Tips for the Best Brown Rice Salad
A few small moves make the difference between great and gummy.
- Salt the rice water. Seasoned grains taste like something, plain ones taste like filler.
- Cool, not cold. Dress the rice while it is slightly warm so it absorbs the lemon dressing.
- Feta goes in last. Fold it gently at the end so it stays in soft crumbles instead of dissolving.
- Hold a little dressing back. Save a splash to refresh leftovers before you eat them.
Substitutions and Variations
This recipe is more of a template than a rulebook.
- Swap the grain. Quinoa, farro, or even a wild rice blend all work.
- Change the herbs. Fresh dill or mint lean even more classically Greek.
- Make it dairy-free. Leave out the feta and add an extra pinch of salt and a few more olives.
- Add more veg. Roasted red peppers, artichoke hearts, or baby spinach all belong here.

Make It a Meal
Chickpeas already do a lot of heavy lifting here.
But on nights when I want something heartier, I pile on a protein.
- Grilled chicken. Sliced over the top is my go-to weeknight move.
- Shrimp. Quick-seared and tossed in warm.
- Pan-fried halloumi. Golden, salty cubes that make it feel like a treat.
How to Store and Meal Prep
This salad was basically built for meal prep.
It keeps in an airtight container in the fridge for up to four days.
If I am packing lunches ahead, I store the dressing separately and toss it in the morning so the rice stays loose.
I would not freeze it, though, since the cucumber and tomatoes turn watery.
What to Serve With It
It is a full meal on its own, but it loves company.
- Grilled mains. Anything off the grill, from chicken to a whole fish, pairs perfectly.
- Warm pita. For scooping up the last bits at the bottom of the bowl.
- A creamy dip. A little tzatziki or hummus on the side rounds out the plate.

Frequently Asked Questions
Can I make Greek brown rice salad ahead of time?
Yes, and I prefer to.
It holds for up to four days and the flavor actually deepens overnight.
Can I use leftover rice?
Absolutely.
Cold leftover rice is a great shortcut, just let it come closer to room temperature before you dress it.

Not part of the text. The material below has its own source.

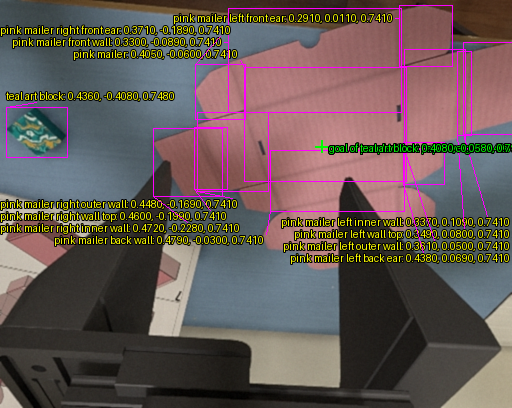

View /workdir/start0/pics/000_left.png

Should the rice be warm or cold when I mix it?
Cool but not fridge-cold is the sweet spot.
Slightly warm rice soaks up the dressing better, while ice-cold rice clumps.
Can I make it dairy-free?
Yes, just leave out the feta.
I add a few extra olives and a little more salt to make up for the briny flavor.
How do I turn this into a full meal?
It is already pretty filling thanks to the chickpeas.
For more staying power, top it with grilled chicken, shrimp, or pan-fried halloumi.